顾晓幸没告诉茉莉镜子里的异象,以免后者担惊受怕。镜子里的冷炘究竟怎么回事,是幻觉还是某种未知的存在?她不得而知。若是说自己照出了冷炘的模样,可为什么镜子里的她又不动呢?
她揣着疑惑,梳理完毕,估摸着茉莉家距离公司约八公里的距离,想尝试用新觉醒的灵力,幻影到公司大楼去。
她调动灵力施法,可不知怎的,无论她怎么努力,这幻影技能就跟不稳定电压一样,在体内反复波动,却怎么也达不到施展出来的点儿上!
怎么回事?!是八公里的距离对自己来说还太远了吗?难道她高估了自己觉醒的灵力?可是,感觉应该不止这点程度呀……
令人不安的问题接踵而至,顾晓幸只好乘坐现世界的交通工具,赶去公司……
此时,在另一个世界——异界的黑海上,空中魔宫十海里开外的沉寂岛屿中央,神力丰碑那晶莹剔透,百米来高的碑体,正随着底座数条裂缝的加深,愈发强烈地震动着,高耸的碑体摇摇欲坠。暗红色的瘴气从裂缝中外溢到虚像空间里,四处弥漫。
冥朔隔空控制着传世玺,将自己作为魔王的神元精魄,通过其顶端玉砌的翅犹嘴里,呈扩散状持续照入碑座里。
慢慢地,暗红色的瘴气被一缕一缕地,回吸进了裂缝里。可碑体的震动依旧很强烈,裂缝也随时会再扩大。
他将输出力度调整到最大,陡然猛增的力量使得传世玺开始震颤,与此同时,熟悉的隐痛蔓延进胸腔里,他忍耐着。
碑座的裂痕像伤口一样渐渐愈合,碑体也逐渐趋于稳定状态。
可冥朔胸腔内的隐痛却愈发剧烈,乍地,似有蛮力猛撕开一股腥热挤入喉咙,溢出嘴角成一抹殷红。
他眉头紧蹙,冷汗浸浸,失了血色的冷俊脸上青筋可见,可他强忍着胸中剧痛,没有中断神元精魄的输出,一鼓作气巩固封印,无视封印里,幽幽传来的冰冷嘲笑。
终于,神力丰碑重归稳固状态。
可这次,不知是因为冷熠吞噬了大量凡人精魄的缘故,还是因为传世玺没有得到极致发挥,他的神元已伤了近三成,可封印却只能巩固到六成。
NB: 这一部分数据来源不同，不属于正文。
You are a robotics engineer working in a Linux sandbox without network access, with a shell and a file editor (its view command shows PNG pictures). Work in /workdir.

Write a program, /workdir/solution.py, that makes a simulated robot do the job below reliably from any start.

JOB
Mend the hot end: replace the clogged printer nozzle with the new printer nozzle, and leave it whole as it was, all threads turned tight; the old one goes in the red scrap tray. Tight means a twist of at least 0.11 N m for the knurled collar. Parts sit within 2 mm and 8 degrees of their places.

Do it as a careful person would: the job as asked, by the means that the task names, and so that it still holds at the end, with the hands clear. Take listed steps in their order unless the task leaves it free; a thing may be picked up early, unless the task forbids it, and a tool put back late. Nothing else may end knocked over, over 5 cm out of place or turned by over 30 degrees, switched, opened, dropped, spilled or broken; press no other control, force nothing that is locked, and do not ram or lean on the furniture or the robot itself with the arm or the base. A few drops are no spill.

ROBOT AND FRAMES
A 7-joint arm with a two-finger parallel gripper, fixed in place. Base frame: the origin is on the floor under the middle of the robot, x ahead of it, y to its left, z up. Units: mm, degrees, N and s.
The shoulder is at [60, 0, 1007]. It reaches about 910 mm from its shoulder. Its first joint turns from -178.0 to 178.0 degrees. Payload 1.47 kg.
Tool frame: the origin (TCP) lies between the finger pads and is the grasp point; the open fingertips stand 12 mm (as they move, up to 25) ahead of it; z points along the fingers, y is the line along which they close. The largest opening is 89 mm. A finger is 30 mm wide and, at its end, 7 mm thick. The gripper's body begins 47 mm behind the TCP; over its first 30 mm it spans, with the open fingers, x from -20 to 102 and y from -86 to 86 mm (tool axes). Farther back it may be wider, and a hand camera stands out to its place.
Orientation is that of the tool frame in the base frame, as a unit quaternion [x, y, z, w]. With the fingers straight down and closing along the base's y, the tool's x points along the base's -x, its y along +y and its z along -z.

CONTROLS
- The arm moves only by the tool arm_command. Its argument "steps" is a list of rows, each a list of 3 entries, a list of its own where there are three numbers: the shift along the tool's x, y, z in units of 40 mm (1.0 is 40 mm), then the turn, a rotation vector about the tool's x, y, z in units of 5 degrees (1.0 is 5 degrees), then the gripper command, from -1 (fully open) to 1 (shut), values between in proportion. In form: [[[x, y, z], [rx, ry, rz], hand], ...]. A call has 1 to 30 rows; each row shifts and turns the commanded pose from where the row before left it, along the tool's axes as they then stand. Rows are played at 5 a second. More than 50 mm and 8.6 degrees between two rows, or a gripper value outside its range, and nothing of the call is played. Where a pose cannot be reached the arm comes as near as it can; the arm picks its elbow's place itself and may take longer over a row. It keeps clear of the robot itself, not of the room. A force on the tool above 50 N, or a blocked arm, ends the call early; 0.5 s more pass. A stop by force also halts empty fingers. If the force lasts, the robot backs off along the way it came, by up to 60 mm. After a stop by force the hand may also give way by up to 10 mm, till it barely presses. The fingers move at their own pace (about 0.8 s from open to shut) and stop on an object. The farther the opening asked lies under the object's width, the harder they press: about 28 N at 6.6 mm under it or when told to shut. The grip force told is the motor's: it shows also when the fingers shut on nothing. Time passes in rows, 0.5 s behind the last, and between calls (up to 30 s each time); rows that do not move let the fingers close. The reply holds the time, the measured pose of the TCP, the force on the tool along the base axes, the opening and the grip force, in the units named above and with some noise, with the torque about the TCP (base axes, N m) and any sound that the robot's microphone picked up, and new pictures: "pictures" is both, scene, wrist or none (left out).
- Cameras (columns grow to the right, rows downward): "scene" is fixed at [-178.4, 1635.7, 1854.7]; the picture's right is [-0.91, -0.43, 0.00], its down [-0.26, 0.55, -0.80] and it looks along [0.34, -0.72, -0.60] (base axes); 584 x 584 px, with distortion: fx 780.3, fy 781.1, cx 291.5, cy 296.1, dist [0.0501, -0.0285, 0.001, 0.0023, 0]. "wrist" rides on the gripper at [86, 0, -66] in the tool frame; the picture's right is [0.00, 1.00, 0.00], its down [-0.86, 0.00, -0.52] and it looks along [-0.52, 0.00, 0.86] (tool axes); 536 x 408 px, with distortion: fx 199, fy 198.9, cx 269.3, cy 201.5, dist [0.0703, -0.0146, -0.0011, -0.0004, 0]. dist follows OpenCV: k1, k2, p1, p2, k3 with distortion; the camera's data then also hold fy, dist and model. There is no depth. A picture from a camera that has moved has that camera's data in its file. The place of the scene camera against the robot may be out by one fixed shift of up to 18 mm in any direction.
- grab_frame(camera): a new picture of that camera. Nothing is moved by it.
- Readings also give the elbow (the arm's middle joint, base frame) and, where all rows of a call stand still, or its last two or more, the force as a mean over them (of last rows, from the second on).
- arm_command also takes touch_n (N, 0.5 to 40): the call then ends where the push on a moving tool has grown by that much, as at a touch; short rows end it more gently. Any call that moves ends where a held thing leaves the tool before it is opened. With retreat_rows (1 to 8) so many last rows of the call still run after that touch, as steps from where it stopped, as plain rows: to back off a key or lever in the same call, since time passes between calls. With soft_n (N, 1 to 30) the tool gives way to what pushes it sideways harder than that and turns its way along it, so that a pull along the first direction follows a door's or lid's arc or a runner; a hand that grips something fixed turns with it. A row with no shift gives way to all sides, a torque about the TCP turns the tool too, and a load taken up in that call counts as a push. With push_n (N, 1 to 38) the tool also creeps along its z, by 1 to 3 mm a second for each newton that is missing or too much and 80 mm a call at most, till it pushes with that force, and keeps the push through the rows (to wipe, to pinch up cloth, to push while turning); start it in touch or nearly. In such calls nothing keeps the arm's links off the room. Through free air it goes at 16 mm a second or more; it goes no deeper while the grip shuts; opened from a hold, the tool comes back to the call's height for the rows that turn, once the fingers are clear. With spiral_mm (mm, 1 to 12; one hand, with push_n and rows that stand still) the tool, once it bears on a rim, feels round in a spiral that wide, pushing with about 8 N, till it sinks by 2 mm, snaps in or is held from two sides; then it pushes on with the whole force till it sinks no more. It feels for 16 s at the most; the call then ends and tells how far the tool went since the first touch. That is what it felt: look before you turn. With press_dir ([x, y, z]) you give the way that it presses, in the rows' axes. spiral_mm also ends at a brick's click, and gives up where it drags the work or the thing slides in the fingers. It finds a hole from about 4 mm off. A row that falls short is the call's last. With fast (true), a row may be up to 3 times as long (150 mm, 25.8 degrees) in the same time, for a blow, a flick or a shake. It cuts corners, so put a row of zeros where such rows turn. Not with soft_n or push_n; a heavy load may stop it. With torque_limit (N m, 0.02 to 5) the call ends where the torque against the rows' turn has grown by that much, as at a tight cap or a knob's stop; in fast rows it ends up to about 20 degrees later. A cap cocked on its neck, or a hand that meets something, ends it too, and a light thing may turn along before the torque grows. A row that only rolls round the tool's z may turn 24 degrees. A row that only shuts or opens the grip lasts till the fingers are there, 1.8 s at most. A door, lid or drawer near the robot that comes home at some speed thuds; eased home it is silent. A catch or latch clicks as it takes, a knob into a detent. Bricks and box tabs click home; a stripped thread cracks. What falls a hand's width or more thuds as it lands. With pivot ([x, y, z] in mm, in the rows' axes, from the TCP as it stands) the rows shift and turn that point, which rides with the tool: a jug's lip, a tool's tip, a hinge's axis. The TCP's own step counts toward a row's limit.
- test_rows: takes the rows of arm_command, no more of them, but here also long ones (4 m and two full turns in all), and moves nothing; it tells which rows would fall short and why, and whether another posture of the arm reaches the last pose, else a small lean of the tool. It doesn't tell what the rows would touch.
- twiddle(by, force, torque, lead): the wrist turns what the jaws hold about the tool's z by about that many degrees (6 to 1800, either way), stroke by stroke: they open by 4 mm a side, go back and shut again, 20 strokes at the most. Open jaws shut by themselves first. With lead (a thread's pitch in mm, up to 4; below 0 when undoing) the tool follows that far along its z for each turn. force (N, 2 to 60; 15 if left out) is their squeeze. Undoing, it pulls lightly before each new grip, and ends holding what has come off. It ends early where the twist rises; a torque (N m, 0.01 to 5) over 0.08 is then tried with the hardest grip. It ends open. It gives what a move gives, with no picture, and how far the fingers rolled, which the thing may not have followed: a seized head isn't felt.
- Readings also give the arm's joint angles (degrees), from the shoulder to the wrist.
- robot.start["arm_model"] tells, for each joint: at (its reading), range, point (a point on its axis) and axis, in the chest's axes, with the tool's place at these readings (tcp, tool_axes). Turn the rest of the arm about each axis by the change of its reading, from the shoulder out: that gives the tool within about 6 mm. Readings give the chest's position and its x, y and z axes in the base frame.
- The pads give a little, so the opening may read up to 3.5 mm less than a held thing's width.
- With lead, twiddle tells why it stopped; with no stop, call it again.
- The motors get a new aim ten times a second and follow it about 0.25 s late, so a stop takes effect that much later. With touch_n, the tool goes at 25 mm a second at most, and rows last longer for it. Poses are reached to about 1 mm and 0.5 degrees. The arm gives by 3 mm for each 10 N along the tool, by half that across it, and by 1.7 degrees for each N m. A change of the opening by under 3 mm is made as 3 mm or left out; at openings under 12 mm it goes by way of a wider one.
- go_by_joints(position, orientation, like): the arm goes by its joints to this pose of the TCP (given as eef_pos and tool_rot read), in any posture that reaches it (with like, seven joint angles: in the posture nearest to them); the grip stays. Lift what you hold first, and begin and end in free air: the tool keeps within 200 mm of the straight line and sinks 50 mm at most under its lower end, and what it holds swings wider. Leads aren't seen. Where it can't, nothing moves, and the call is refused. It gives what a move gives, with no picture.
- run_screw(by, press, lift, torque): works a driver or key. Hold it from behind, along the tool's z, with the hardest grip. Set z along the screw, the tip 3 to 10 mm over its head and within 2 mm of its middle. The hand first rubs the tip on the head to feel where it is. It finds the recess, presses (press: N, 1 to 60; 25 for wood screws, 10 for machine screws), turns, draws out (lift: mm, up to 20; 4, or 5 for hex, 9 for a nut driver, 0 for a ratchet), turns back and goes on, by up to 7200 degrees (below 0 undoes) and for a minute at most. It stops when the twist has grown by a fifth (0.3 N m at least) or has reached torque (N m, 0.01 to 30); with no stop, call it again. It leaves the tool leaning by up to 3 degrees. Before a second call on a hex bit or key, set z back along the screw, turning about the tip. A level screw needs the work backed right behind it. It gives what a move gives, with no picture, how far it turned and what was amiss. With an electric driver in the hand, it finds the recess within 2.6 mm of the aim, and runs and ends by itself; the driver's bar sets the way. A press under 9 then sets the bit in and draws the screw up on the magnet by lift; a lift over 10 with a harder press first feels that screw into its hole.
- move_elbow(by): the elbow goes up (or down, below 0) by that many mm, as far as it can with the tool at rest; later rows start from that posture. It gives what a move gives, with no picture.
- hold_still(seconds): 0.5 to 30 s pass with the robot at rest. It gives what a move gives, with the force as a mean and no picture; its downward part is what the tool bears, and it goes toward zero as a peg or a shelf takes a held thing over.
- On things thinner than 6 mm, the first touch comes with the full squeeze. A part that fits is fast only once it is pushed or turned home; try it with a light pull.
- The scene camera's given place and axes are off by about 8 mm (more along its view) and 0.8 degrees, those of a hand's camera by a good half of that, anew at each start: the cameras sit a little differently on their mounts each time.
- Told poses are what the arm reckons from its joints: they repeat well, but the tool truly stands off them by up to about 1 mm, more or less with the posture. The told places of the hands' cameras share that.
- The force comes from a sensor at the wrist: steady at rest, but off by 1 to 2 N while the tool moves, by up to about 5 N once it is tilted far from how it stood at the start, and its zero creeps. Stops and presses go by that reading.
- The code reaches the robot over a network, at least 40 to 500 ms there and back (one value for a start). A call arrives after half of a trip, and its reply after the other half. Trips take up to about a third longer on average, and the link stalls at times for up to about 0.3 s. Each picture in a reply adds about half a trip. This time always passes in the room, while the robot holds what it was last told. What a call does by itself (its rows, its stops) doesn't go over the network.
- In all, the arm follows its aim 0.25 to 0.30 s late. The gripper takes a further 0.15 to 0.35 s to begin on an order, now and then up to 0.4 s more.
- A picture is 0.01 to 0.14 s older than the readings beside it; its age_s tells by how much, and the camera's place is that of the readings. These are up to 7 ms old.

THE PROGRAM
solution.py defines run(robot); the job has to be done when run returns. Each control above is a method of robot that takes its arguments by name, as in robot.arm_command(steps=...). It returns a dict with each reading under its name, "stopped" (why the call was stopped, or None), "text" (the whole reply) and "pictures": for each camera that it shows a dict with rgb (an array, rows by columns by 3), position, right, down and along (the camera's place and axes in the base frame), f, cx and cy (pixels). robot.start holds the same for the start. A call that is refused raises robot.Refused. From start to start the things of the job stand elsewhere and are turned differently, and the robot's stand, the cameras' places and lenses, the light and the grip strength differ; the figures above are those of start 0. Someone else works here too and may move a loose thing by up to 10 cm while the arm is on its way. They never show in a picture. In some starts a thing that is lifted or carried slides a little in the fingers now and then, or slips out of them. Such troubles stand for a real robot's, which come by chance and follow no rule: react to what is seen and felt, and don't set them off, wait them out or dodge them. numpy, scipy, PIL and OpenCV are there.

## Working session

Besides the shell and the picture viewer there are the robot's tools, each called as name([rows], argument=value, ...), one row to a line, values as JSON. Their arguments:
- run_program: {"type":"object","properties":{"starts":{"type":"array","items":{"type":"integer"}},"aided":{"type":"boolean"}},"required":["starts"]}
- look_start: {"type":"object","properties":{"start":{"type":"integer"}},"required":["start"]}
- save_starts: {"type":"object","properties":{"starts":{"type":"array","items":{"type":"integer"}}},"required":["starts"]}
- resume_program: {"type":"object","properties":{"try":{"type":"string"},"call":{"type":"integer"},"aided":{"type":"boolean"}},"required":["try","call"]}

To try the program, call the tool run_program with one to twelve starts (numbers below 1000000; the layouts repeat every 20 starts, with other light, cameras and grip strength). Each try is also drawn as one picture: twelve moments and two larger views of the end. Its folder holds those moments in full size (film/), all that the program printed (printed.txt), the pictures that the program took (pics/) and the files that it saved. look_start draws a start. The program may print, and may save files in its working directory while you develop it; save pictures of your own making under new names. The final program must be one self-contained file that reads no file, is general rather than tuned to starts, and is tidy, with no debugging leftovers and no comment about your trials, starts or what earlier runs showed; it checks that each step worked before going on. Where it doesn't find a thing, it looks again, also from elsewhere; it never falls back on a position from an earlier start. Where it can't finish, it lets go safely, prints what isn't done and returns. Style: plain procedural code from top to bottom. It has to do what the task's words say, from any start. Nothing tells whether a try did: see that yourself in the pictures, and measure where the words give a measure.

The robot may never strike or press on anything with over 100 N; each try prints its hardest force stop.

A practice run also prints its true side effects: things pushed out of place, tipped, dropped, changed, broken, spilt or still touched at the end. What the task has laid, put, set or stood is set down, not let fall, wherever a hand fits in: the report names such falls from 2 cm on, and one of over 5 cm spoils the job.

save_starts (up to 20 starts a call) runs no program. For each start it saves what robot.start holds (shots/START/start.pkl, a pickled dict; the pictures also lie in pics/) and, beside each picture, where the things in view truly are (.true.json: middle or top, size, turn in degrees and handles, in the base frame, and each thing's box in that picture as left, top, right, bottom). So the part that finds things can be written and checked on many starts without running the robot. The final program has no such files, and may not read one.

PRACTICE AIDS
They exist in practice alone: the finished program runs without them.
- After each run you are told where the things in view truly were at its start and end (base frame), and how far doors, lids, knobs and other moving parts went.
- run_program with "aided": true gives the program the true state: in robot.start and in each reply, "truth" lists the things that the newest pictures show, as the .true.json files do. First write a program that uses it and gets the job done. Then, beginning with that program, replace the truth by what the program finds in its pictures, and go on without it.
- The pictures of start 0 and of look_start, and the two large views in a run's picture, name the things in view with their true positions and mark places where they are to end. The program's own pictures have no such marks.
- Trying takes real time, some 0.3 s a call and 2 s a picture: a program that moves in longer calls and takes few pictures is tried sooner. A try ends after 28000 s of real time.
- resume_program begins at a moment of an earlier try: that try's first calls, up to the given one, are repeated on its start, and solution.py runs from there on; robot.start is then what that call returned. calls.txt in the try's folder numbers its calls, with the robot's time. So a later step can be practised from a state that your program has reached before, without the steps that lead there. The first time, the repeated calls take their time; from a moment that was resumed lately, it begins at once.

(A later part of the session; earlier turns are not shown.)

胸腔里的剧痛一阵一阵地撕扯,冥朔擦掉嘴角的鲜血,攥紧抖动的拳头,任凭额角冷汗直冒,却硬是挺直腰板,冷漠自如,丝毫没有表现出疼痛难耐的模样。
封印里传来令他窝火的傲慢声音:
“你怎么不让她来呢?冥朔?每次看你用这种自损的方式来镇压我,我就想笑……”
冥朔不予理会,转身将走。
“……我那蠢妹妹……把什么都拱手相让……我又开始想她了呢……”
冷熠危险地挑衅:
“……如果我现在去看她,她会是什么反应呢?”
冥朔胸中的疼痛伴随怒意炸裂,冷熠总是能逮着惹怒他的点。
“……你想再被她驱逐一次?”
他眼里寒光掠过,嘴角一侧勾出轻蔑,背向神力丰碑而立说。
“怎么驱逐?靠你送她的镯子吗?噢……说到镯子……你让我不禁想到……”
冷熠阴沉地轻笑一声:
“……你们定亲下聘那天……”
冥朔眸光微眯,沉默着听他说下去:
“……你知道,我为什么会选择在那天……派人暗杀大王子吗?”
“……为什么?”
几乎不动嘴唇地问。
“……不就是为了……搅黄你和炘儿的婚事嘛……”
冷熠刺耳的笑响彻耳畔。
那时大王子冷煊已是储君,又是炘儿的长兄,依魔族习俗,大王子薨,炘儿要为他守丧六年,若是在定婚当天碰到这种事,视为大不吉利,理应取消婚约。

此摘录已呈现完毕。